The Windows Device Driver Kit defines the various APIs and includes sample drivers for the various types of device.
But if Windows have predefined sets of functions requored by device drivers, that it cannot use new drivers that doesent existed before last version of OS came out.
The O/S is dynamic-linking to the device driver functions: because device driver APIs are predefined, device drivers are interchangeable as far as the O/S is concerned; new device drivers can be written, provided they support (are backward-compatible with) the standard device driver API.
The dynamic-linking mechanism is very similar to the way in which COM objects or C++ classes implement any predefined pure-abstract interface: a header file in the DDK declares the pure-abstract interface (like virtual functions), device drivers implement these functions, and the O/S loads the drivers and invokes these functions.
The basics:
Please note that this explanation is simplified and sometime only true for most cases and not all.
Most HW devices you will ever encounter will have these basic operations:
Write to memory(or Registers) on them.
Read from memory(or Registers) on them.
This is enough to control the HW, to give it the data it needs, and to get the data you want from it.
These memory areas are mapped by the BIOS and/or the OS to the Physical memory range on your PC (which may in turn be accessed by your driver.)
So we now have two operations READ and WRITE that the device driver knows to do.
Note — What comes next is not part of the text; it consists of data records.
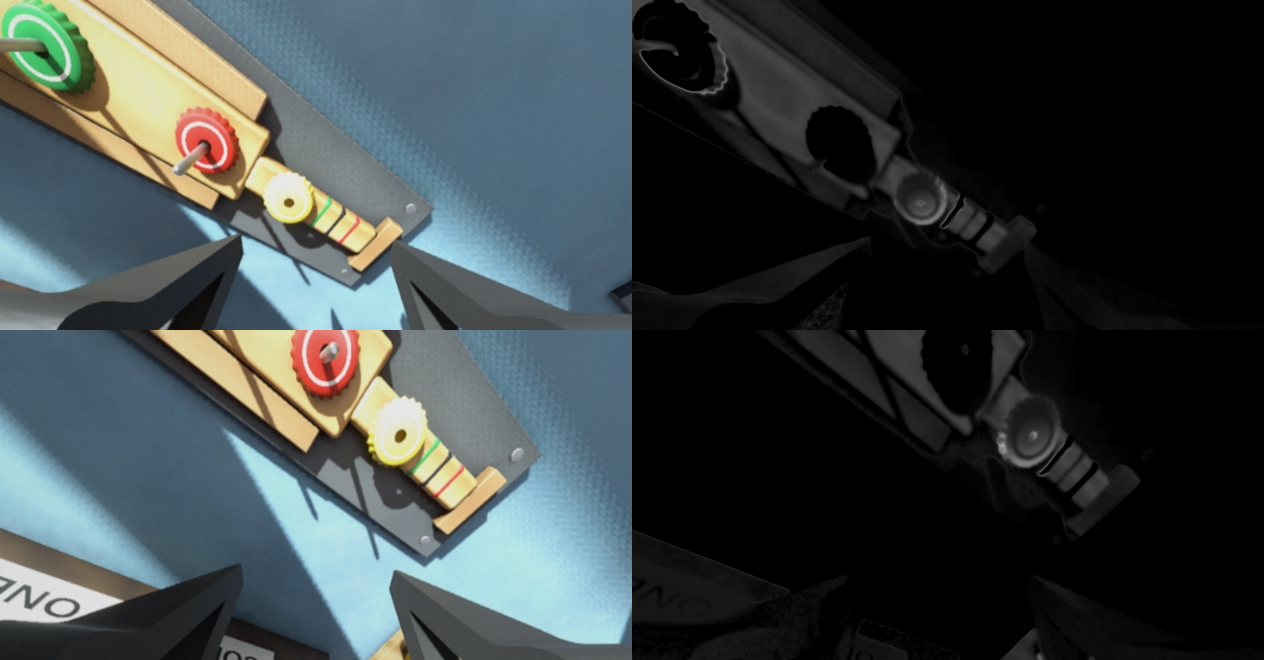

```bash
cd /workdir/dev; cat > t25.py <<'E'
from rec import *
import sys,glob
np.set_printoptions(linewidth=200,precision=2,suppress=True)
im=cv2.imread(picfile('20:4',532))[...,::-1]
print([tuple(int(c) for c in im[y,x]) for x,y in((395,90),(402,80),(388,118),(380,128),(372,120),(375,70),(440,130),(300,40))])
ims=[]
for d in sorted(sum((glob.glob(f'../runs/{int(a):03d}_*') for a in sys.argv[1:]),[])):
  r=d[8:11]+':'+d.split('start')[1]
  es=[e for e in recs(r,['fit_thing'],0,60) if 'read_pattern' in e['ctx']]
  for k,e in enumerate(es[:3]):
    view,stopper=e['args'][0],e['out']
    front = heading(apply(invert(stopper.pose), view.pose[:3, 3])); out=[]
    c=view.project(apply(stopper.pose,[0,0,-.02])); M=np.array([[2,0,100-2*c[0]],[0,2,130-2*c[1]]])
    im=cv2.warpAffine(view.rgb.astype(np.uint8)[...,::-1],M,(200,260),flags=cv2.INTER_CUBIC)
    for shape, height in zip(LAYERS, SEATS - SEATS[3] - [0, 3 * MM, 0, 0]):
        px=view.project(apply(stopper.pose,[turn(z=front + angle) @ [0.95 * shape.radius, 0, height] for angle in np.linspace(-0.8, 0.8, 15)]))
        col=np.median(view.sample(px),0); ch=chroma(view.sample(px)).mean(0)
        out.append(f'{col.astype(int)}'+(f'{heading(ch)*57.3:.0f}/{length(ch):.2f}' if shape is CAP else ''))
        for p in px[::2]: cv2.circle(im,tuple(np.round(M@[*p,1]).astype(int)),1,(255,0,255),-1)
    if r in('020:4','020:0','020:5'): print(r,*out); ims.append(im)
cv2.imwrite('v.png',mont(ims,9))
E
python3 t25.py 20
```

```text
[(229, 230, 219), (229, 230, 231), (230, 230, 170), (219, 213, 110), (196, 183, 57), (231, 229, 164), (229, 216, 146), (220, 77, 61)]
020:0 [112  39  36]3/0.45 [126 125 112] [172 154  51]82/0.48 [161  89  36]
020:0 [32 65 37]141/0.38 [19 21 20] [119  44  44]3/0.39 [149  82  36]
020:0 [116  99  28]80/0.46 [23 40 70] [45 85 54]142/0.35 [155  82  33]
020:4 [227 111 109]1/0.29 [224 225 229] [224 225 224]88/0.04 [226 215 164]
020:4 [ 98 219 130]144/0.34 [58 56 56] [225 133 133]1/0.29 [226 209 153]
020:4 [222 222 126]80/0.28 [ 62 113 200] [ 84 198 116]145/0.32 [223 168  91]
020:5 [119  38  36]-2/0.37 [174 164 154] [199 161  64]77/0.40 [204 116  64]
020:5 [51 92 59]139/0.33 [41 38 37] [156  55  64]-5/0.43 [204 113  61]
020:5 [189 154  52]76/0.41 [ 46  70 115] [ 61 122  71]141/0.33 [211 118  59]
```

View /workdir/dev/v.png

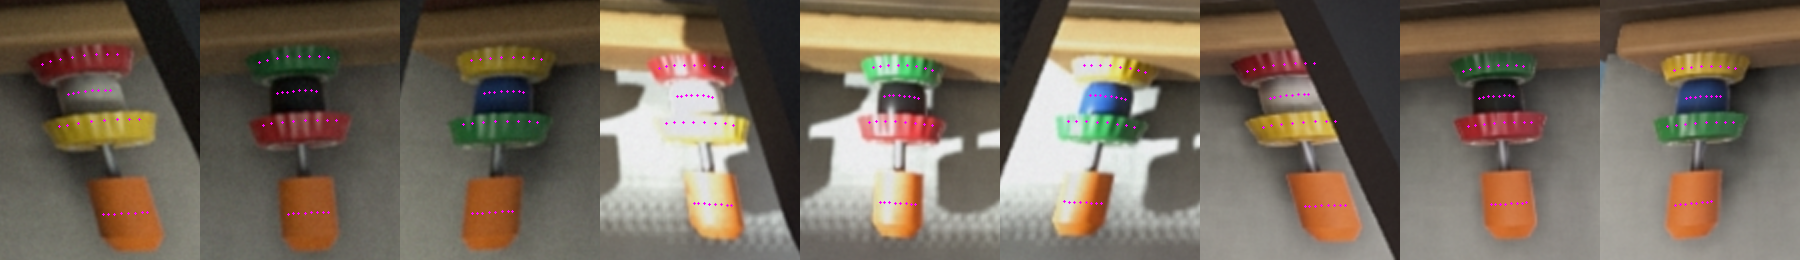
In addition, the driver can read and write in a manner that does not involve the cpu. This is called Direct Memory Access (DMA) and usually performed by your HW.
The last type of operation is called INTERRUPTS and is meant for your HW to notify your driver of something that just happend. This is usually done by the HW interrupting the CPU and calling your driver to perform some operation in high priority. For example: an image is ready in the HW to be read by the driver.